Over 400 elected officials must vacate their posts for failing to file their expenditures in the 2013 national elections, Commission on Elections Chairman Sixto Billantes Jr. said yesterday.
The list includes 12 city and town councilors from Cebu, including Danao City and ex-officio Provincial Board Member Ivy Durano Meca.
At least 20 congressmen, four governors, and 26 mayors were identified in the Comelec en banc ruling as among those who failed to submit reports on their donors and expenditures within deadline and according to the prescribed forms.

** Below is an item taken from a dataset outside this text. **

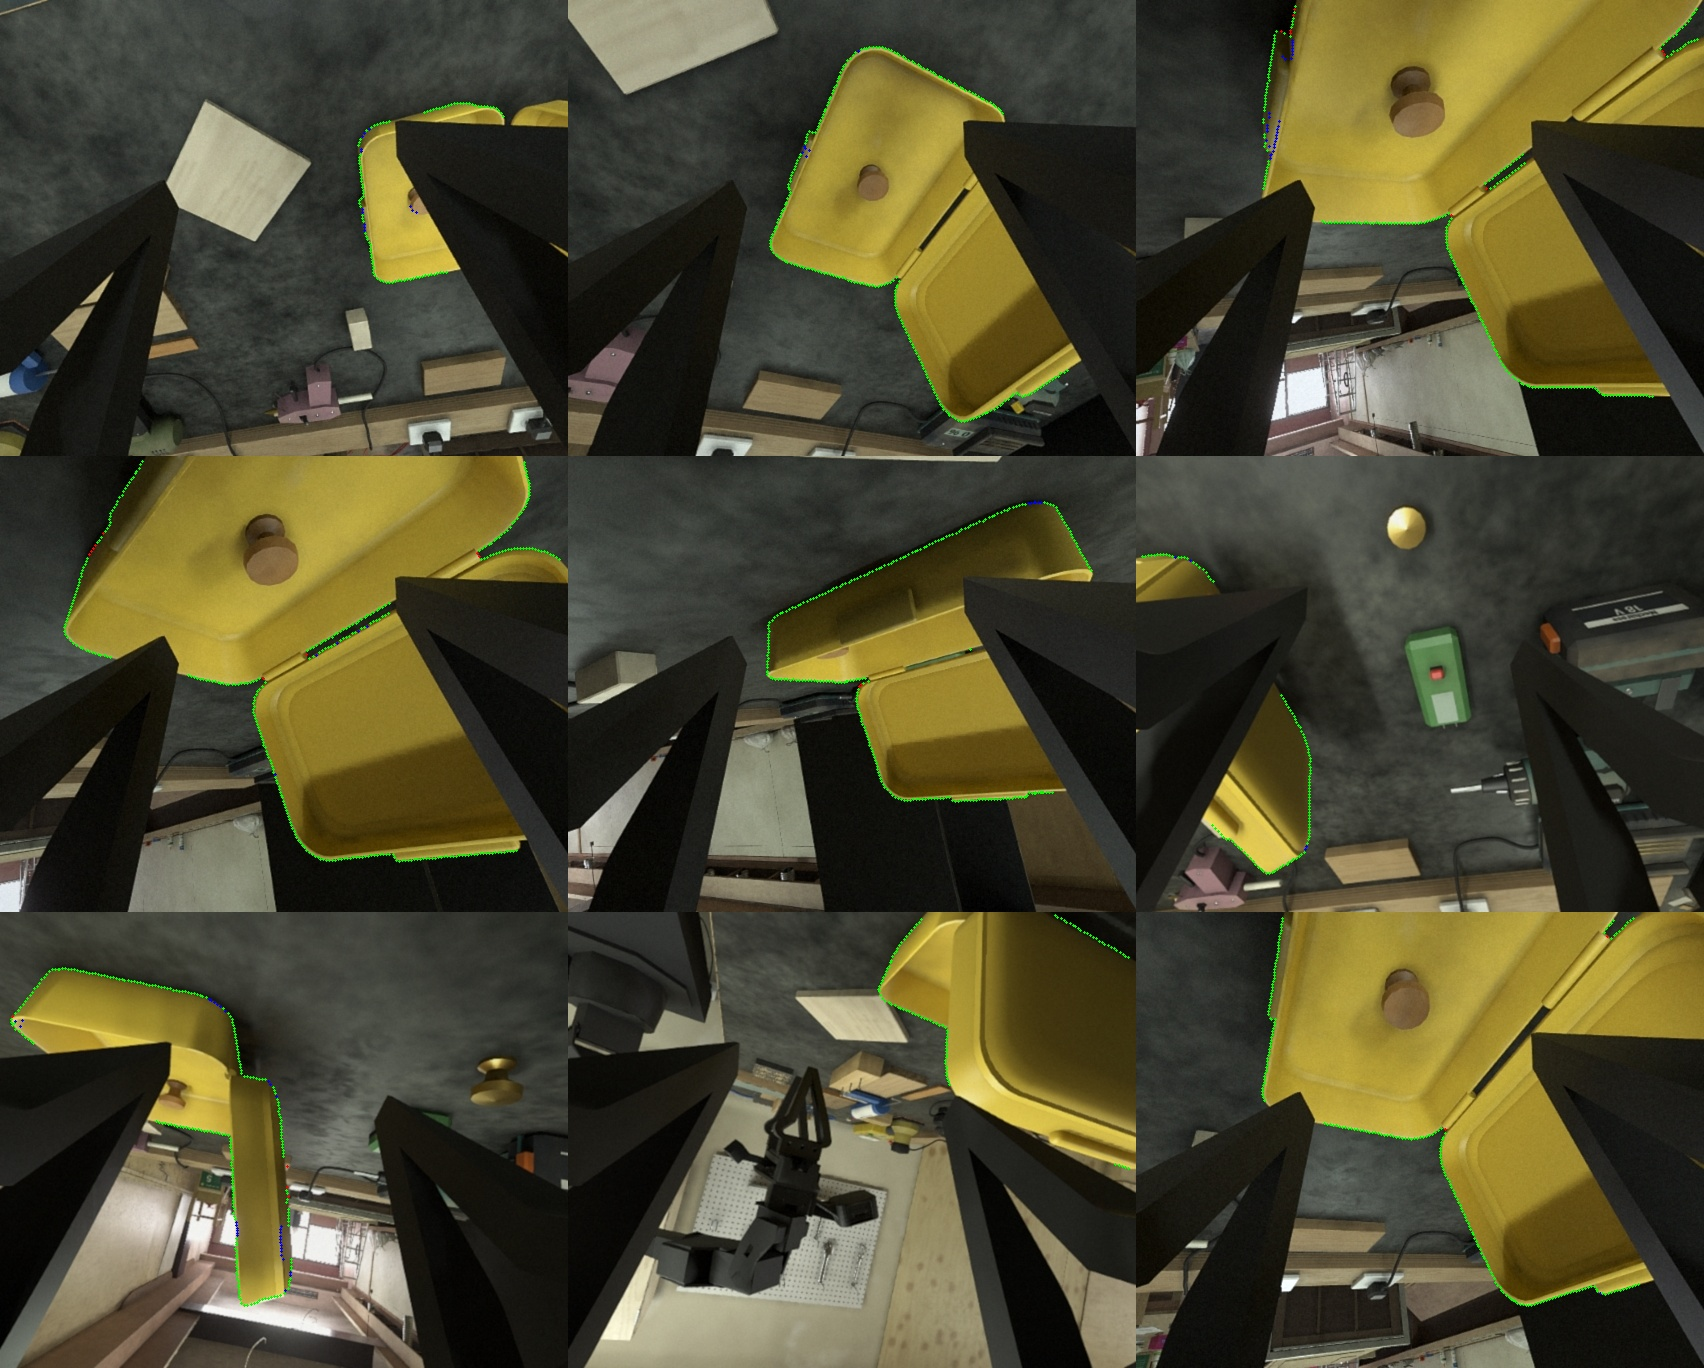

In a press briefing, Brillantes said the officials, which included 169 from the Liberal Party (LP) and 44 from the National Union Party (NUP) which is allied with the LP should stay out from office until they have submitted their Statement of Election Contributions and Expenditure (SOCE).
Among the officials who failed to comply with the filing rules of the statement on campaign expenditures were 20 lawmakers, including former president and now Pampanga Representative Gloria Macapagal-Arroyo and Rep. Rodolfo Biazon, and local officials such as Governors Vilma Santos of Batangas and E.R. Ejercito of Laguna.
Republic Act No. 7166 or the Synchronized Elections Law requires all candidates and political parties to file with Comelec full, true and itemized SOCEs within 30 days after election day. The law also states that winning candidates will not be allowed to assume office until they have submitted their SOCEs.
In letters sent Wednesday, Comelec Commissioner Christian Robert S. Lim asked Speaker Feliciano Belmonte Jr. and Interior Secretary Manuel Roxas II to order the 20 representatives and 404 local officials to vacate their respective posts until they have fully complied with the law on filing of SOCEs.
Lim, chairperson of the Comelec Campaign Finance Unit (CFU) Ad Hoc Steering Committee, also furnished Belmonte and Roxas separate lists of the 424 officials under their administrative supervision and the CFU’s findings on the deficiencies in their SOCE submissions.
So far, the CFU has only reviewed the SOCEs and has yet to assess the veracity of information placed in the documents.
Brillantes said the Comelec signed a Memorandum of Agreement with the Department of Interior and Local Government (DILG) on March 2012 requiring all local candidates to furnish DILG a copy of certification that they have duly submitted their SOCEs.
Without the SOCE, he said, local officials were not supposed to take their oaths of office.
The five-page MOA states that “before administering an oath of office to any winning candidate or allowing a winning candidate assumption into office, the DILG or any of its attached agencies shall require him or her to present a Certification from the Comelec that he or she have satisfactorily complied with his or her obligation under Section 14 of Republic Act No. 7166 by filing his or her Statement of Contributions and Expenditures with the Comelec. Absent this Certification, the winning candidate cannot enter into the execution of his or her office pursuant to Paragraph 2 of the same provision of law.”
According to a Comelec CFU lawyer, some winning candidates had actually requested a certification from Comelec field offices, but the CFU is not aware if DILG has enforced the MOA and refused the assumption of a winning candidate without the certification.